Outra parte escapa para o espaço intergaláctico.

A missão Ardua pretende observar esse verdadeiro “ciclo de reciclagem cósmica”, mostrando como gás entra, sai e retorna às galáxias ao longo de bilhões de anos.


🌠 Onde está a matéria “desaparecida” do Universo?

O chamado Problema dos Bárions Perdidos é um dos grandes desafios da cosmologia moderna.

Os modelos indicam que deveria existir muito mais matéria comum (prótons, nêutrons e elétrons) do que conseguimos detectar diretamente.

Diversos estudos recentes sugerem que boa parte dela está justamente distribuída no CGM, aquecida a milhões de graus e extremamente difícil de observar.


Como a Ardua fará isso?

O diferencial da missão está na combinação de dois tipos de observação.

Espectroscopia no ultravioleta

Permitirá identificar gases relativamente frios e ionizados, revelando sua composição química, densidade e velocidade.

Microcalorímetro em raios X

Baseado em tecnologias derivadas do conceito LEM (Line Emission Mapper), será capaz de detectar o gás extremamente quente que atualmente permanece praticamente invisível.

Juntos, esses instrumentos permitirão construir um verdadeiro mapa do fluxo de matéria ao redor das galáxias.


Uma missão para a próxima geração da astronomia

Segundo os pesquisadores, nenhuma missão atualmente em operação ou aprovada possui capacidade equivalente para observar simultaneamente o CGM em ultravioleta e raios X com ampla cobertura espacial.

Além do estudo do meio circungaláctico, a Ardua também poderá contribuir para pesquisas sobre:

  • evolução das galáxias;
  • meio intergaláctico;
  • formação de estrelas;
  • ambientes ao redor de sistemas planetários;
  • física do gás quente no Universo.

Ainda não foi aprovada

É importante destacar que a Ardua não é uma missão confirmada.

Ela é uma proposta científica apresentada à NASA e deverá competir com outros conceitos para integrar futuras prioridades da agência espacial.

Caso seja selecionada, poderá representar um dos maiores avanços na compreensão da formação e evolução das galáxias desde os telescópios Hubble e James Webb.

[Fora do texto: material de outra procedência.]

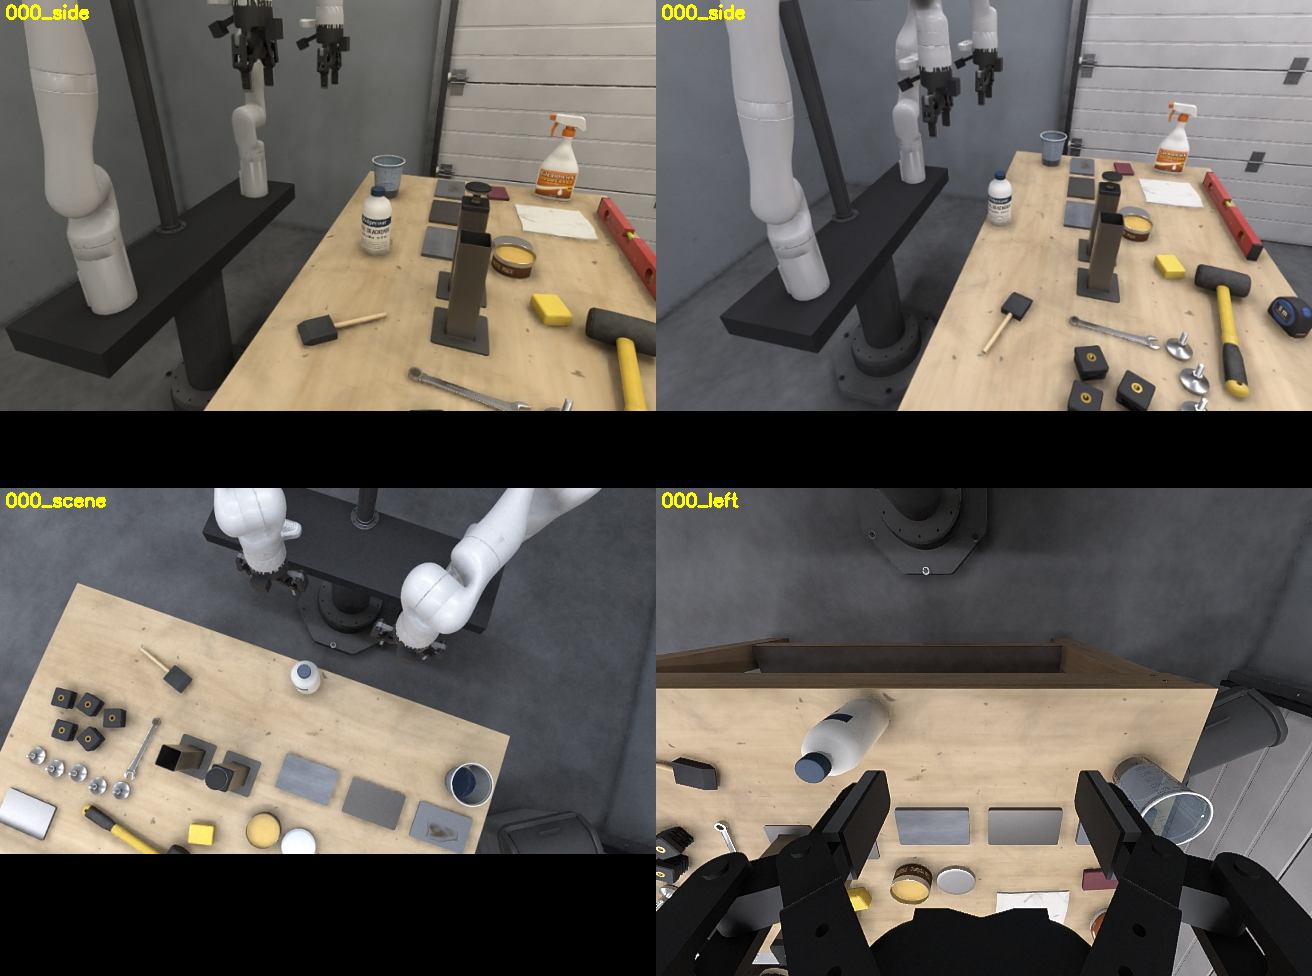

Um novo olhar para o Universo invisível

Durante décadas, os telescópios espaciais concentraram seus esforços em observar estrelas, nebulosas, galáxias e planetas.

A Ardua pretende olhar justamente para aquilo que quase ninguém consegue ver: o gigantesco oceano de gás que conecta esses objetos.

Se essa missão sair do papel, talvez descubramos que o verdadeiro motor da evolução das galáxias nunca esteve nas estrelas, mas sim na imensa estrutura invisível que sempre esteve ao redor delas.